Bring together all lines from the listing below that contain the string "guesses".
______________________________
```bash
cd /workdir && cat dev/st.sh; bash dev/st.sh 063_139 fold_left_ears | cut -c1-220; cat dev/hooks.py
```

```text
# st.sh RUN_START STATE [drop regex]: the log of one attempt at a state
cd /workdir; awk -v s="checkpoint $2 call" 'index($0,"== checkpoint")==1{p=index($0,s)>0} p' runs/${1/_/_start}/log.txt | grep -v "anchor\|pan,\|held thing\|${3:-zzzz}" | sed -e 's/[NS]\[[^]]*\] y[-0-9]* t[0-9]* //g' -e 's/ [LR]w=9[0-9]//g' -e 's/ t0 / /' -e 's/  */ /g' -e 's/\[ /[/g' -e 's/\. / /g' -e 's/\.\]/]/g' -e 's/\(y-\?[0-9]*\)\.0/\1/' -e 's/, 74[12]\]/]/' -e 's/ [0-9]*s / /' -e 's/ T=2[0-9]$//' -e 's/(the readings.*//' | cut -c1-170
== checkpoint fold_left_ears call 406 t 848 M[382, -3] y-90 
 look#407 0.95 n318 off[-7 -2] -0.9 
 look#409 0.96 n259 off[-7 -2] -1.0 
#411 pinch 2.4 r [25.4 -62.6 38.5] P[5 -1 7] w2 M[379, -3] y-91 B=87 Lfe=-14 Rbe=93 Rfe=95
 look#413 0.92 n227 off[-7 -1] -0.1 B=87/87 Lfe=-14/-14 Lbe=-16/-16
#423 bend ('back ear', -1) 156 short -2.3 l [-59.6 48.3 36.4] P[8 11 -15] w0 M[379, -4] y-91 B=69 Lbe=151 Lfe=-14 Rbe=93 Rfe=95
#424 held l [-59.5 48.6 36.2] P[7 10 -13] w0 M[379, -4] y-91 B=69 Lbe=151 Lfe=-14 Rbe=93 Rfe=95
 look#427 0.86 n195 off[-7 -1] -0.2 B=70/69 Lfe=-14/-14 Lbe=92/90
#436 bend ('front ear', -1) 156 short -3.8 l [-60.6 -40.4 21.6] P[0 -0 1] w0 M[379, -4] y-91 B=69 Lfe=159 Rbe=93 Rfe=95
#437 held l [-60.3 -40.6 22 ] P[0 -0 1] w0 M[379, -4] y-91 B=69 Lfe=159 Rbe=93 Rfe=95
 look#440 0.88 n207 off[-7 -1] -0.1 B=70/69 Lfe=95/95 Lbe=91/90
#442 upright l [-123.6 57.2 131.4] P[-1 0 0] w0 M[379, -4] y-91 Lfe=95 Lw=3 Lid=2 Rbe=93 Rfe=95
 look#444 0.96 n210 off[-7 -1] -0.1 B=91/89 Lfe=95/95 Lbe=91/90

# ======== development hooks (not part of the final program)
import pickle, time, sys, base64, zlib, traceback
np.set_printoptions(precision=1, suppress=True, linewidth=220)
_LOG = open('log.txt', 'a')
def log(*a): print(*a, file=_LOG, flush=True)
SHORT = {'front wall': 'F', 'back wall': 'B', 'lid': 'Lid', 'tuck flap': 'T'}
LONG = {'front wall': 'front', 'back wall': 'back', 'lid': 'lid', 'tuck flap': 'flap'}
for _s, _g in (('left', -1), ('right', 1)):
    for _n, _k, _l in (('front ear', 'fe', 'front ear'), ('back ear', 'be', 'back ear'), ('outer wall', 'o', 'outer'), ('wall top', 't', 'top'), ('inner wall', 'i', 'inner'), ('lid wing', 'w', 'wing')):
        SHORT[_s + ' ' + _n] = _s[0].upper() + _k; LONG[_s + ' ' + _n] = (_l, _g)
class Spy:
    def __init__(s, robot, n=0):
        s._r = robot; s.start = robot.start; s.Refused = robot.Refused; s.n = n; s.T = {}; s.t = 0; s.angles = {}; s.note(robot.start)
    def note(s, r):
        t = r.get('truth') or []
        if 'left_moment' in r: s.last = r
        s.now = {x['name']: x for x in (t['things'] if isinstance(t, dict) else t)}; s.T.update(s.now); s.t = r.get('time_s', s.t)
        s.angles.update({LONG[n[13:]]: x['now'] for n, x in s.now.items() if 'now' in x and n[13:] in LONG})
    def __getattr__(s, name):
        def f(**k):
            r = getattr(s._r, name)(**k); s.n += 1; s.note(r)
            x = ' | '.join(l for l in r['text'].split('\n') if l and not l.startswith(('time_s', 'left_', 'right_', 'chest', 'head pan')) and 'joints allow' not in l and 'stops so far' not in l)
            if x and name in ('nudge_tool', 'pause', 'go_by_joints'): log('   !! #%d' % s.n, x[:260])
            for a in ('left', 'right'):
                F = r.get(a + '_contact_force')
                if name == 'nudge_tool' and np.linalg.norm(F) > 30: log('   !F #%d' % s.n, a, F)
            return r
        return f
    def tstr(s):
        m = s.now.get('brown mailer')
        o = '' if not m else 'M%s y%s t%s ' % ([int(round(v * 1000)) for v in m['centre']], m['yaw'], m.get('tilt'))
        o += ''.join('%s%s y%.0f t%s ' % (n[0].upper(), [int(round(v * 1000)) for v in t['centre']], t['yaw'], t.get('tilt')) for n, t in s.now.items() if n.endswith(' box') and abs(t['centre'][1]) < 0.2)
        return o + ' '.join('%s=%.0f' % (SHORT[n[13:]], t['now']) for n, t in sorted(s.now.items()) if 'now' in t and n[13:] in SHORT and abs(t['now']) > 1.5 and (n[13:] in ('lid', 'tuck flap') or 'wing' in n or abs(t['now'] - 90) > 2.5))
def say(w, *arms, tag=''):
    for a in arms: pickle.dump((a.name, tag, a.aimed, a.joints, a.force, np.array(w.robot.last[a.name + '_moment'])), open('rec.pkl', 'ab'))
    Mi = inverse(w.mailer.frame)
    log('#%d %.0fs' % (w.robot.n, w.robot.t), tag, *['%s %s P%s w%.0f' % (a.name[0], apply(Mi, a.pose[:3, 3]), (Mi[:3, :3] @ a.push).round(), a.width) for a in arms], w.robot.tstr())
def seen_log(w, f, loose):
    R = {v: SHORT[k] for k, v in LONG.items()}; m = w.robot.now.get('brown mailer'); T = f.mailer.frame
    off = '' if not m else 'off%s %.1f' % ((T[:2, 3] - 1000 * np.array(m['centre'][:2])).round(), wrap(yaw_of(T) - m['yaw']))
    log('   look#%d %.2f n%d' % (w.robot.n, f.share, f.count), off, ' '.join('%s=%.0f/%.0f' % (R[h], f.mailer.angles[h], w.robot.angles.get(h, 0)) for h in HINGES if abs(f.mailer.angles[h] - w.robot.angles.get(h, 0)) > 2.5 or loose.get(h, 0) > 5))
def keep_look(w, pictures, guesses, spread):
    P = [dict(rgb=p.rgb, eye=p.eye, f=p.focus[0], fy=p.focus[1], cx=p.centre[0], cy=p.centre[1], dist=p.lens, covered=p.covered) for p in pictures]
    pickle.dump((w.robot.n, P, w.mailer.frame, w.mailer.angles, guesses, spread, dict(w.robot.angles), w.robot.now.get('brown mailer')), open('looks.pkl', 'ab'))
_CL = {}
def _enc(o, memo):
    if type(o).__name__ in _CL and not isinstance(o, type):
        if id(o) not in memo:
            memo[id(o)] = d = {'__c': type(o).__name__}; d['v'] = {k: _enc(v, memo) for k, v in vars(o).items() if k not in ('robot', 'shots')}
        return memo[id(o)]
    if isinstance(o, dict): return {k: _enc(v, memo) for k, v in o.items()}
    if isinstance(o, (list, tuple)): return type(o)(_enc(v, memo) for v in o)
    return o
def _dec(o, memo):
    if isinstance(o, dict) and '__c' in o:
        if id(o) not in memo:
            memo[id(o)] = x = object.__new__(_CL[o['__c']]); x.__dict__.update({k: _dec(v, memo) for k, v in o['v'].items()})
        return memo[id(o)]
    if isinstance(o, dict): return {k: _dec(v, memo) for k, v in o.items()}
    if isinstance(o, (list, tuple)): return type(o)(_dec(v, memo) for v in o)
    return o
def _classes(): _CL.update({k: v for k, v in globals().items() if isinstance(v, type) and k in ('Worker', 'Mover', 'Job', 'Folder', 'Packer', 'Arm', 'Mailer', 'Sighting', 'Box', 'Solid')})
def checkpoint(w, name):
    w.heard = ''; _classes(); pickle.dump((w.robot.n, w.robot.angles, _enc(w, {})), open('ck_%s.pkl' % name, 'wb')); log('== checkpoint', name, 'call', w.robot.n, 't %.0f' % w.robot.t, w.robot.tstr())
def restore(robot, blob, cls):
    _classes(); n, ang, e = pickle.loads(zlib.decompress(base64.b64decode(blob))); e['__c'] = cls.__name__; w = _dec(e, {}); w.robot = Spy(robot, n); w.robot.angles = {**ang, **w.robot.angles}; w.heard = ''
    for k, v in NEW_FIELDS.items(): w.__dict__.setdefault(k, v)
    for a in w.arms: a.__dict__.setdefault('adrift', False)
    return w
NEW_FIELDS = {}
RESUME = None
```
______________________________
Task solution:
def keep_look(w, pictures, guesses, spread):
    pickle.dump((w.robot.n, P, w.mailer.frame, w.mailer.angles, guesses, spread, dict(w.robot.angles), w.robot.now.get('brown mailer')), open('looks.pkl', 'ab'))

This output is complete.